It is time to update our recommendations for optimal ration particle size. Physically effective neutral detergent fiber (peNDF) was defined by Dave Mertens in 1997 as the portion of forage or feed particles that are retained on the 1.18-mm (millimeter) screen during dry sieving multiplied by the NDF content. This proportion of fiber is effective at stimulating chewing and forming a functional rumen digesta mat.
More recently, the modified Penn State Particle Separator (PSPS), which includes a 4-mm sieve, can measure peNDF on-farm. Lactating dairy cows require about 20 to 22 percent peNDF for adequate chewing and rumen function, but recent research suggests that the particles do not need to be excessively long. It is time for us to re-evaluate our recommendations for ration particle size and minimize excessively long particles.
Influencing time budgets
Although, dairy cattle need adequate peNDF in their rations, having an excessive amount of long particles in the diet can actually have a negative impact on the dairy cow’s time budget. As the amount of long particles rises, so does the time that the cow must spend at the feedbunk eating.

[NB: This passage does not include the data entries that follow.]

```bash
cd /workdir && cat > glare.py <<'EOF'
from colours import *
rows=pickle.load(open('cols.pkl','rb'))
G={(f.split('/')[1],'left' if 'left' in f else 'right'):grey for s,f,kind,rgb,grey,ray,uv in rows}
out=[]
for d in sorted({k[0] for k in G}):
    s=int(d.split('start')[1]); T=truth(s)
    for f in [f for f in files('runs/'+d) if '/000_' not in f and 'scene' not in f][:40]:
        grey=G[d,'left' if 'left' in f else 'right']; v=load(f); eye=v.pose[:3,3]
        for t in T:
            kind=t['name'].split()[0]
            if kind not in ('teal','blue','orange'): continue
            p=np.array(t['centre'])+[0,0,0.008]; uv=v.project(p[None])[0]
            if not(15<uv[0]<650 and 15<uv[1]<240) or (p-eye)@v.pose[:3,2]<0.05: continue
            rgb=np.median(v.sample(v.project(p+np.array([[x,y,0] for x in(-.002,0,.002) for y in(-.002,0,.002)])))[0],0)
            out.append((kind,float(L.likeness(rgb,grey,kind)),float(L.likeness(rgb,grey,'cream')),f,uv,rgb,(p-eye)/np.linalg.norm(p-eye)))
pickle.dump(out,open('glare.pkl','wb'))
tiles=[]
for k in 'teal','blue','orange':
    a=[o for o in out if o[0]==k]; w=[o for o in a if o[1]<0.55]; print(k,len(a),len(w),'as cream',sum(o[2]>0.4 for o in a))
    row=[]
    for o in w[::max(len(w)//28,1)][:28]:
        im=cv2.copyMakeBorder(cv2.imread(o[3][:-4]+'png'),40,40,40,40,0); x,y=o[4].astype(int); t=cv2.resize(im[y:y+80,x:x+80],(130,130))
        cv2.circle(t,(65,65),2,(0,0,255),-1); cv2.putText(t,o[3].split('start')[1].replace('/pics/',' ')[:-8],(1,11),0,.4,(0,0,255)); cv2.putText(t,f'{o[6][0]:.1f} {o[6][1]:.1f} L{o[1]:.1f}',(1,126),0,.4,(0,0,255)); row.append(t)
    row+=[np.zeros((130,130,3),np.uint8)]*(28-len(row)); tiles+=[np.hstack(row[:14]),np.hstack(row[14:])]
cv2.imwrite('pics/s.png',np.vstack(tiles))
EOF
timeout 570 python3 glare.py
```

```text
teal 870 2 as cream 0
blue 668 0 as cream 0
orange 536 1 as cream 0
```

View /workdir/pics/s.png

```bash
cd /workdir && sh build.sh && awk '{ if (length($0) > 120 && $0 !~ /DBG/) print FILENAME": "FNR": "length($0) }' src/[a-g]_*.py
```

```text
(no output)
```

Research conducted at the Miner Institute found that by feeding a diet with finely chopped hay, in a corn-silage based diet, total eating time of the cow was reduced by 45 minutes per day in comparison to a diet with long hay. Research from China published in the Journal of Dairy Science found a similar change in total eating time when the peNDF concentration of the diet was altered by changing the forage to the concentrate ratio. In this study, an elevation in the peNDF of the diet from 23.9 to 29 percent resulted in 51 more minutes of eating time daily.
These studies demonstrate that the length of particles in the diet can have a dramatic impact on the cow’s time budget and how long it takes the animal to eat, and it can be easily explained.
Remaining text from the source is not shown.